◇荷物と体は着いたのに心がまだ着かない
  それが追いついくるのを待っているのだ

ある男が空港の片隅で、スーツケース上に腰かけて蒼ざめているのでどうかしたのですかと声をかけたら、
オレは、この国に旅行に来たんだけれど、荷物と体は着いたのに心がまだ着かない。
それが追いついくるのを待っているのだ。

開高健氏が「世界はグラスのふちをまわる」で紹介している小話である。

悪魔は旅が嫌いだ。
特に団体旅行などまっぴら。
うるさいおばさん、乗り物全部に聞こえる関西弁。
考えただけでうんざりである。

米国のブーアスティンによると、観光とは本物を見るための旅というよりはイメージを求めるものであるのだという。観光客等は旅行に出かける前にガイドブックを熱心に読み、知識を仕入れてから現地を訪れ、ガイドブックに書いてあるのを確認し、満足して帰るという。
このような様子を、ブーアスティンは「疑似イベント」だと述べている。
ヨーロッパ鉄道紀行などを書いている宮脇俊三氏だと記憶しているのだが、氏は旅に出る前に一切ガイドブックを読まないようにしている、と何かの本に書いていたがさすがである。

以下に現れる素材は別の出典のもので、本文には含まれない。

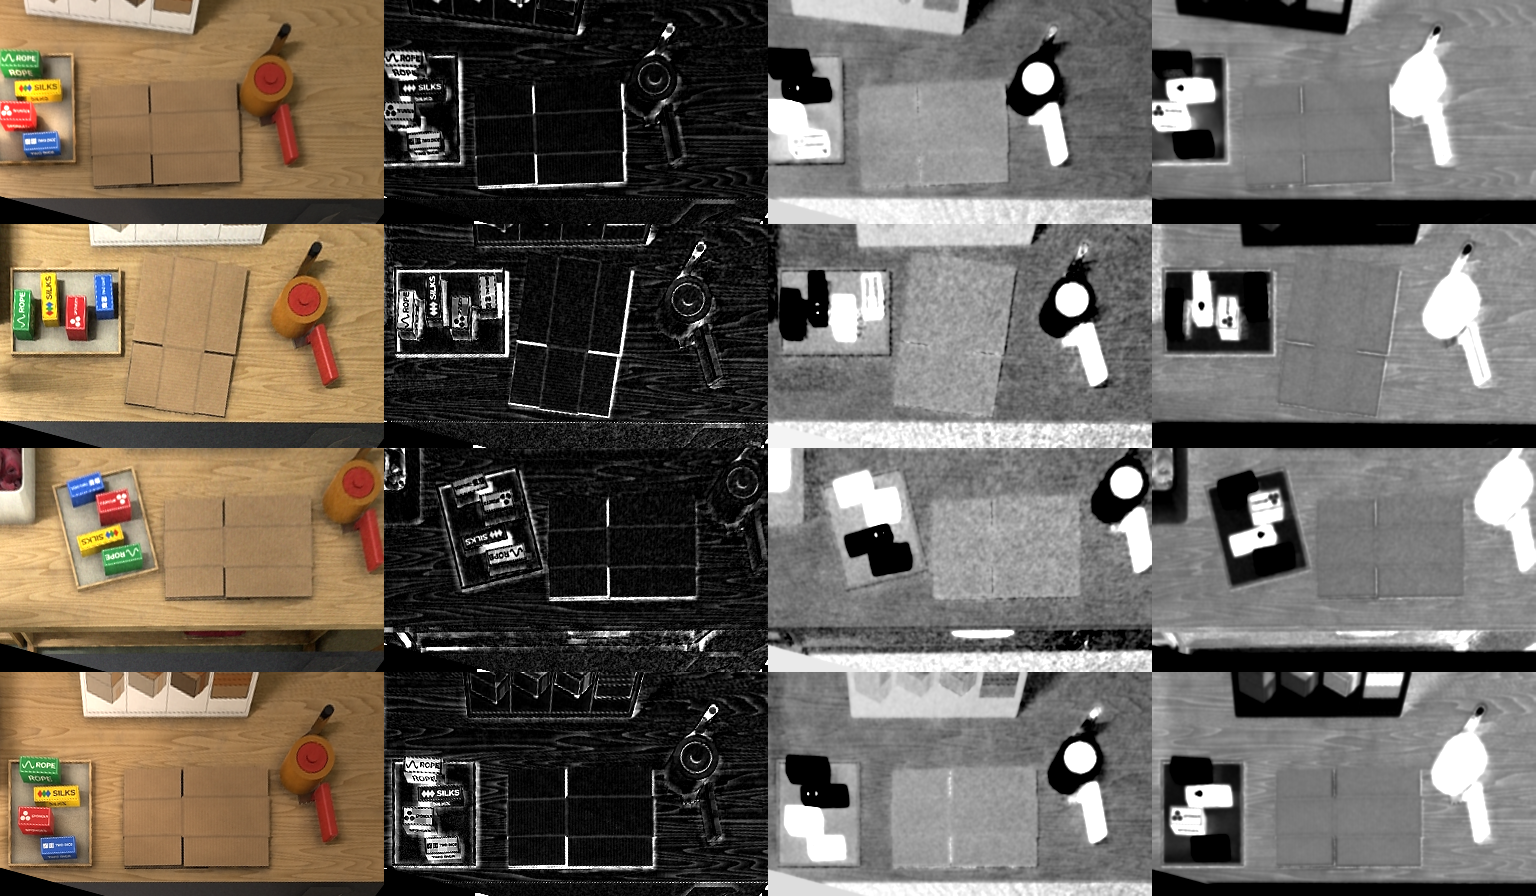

開高健氏も旅行の名手である。したがってかような名文が書けるのである。

はじめての町にいくには夜になってから到着するのがいい。
灯に照らされた部分だけしか見られないのだからそれはちょっと仮面をつけて入っていくような気分で、事物を穴からしか眺めないことになるが、闇が凝縮してくれたものに眼は集中してそそがれる。
翌朝になって日光が無慈悲、過酷にどんな陳腐、凡庸、貧困、悲惨をさらけだしてくれても、白昼そのままである状態に入っていったときよりは、すくなくとも前夜の記憶との一変ぶりにおどろいたり、うんざりしたり、ときにはふきだしたくなったりするものである。
白昼に到着しても夜になって到着しても、遅かれ早かれ、倦怠はくるのだから、ひとかけらでもおどろきのあるほうをとりたい。
視覚は嗅覚とおなじように機敏で聡明だけれどたちまち慣れて安心してしまい、熱を減殺することしかしてくれない。
それならば一瞬の打撃があるようにして、せめて夜と昼のどんでんの効果ぐらいは愉しみ、自身を一歩下がって揶揄してもいいではないか。
そう思ったので私は時刻表を女に買ってこさせ、二度の乗換えと待機時間のたいくつ、わずらわしさがあるとしても、わざと不便な列車を選んで、夜遅くになって到着するよう工夫したのだった。
      「夏の闇」より

「旅は男の船であり、港である」
     ー開高健 「世界はグラスのふちをまわる」

「旅をすると詩人になる。
 詩人になると旅をする。
 だが、砂漠は一度訪れただけで、詩人と旅人、その両方にさせられてしまう」
     ー竹内海南江(リポーター。15年間世界を駆けめぐり、86国を訪れる)  


<小さな旅>
ユダヤ人が街道を歩いていた。向こうから馬車がやってきたので聞いた。
「シャチマジ村までは、あとどのくらいありますか?」
「そうだね、半時間くらいの道のりだよ」
「すみませんが、乗せてもらえませんか?」
「ああ、いいですとも」
半時間たっても村に着いた様子はなく、ユダヤ人は不安になってきた。
「シャチマジ村まではまだ大分ありますか?」
「そうさ、一時間くらいかな」
「えっ、さっきは半時間ていったじゃありませんか。もう半時間は走ってい
「うん、この馬車は反対の方向へ向かっているからね」
     ーユダヤのジョーク
このジョークは
「10回道を訊ねるほうが1回道に迷うよりもよい」
というこれまたユダヤのことわざを守らなかったことによる失敗である。
このことわざも、旅をする上で極めて重要な格言である。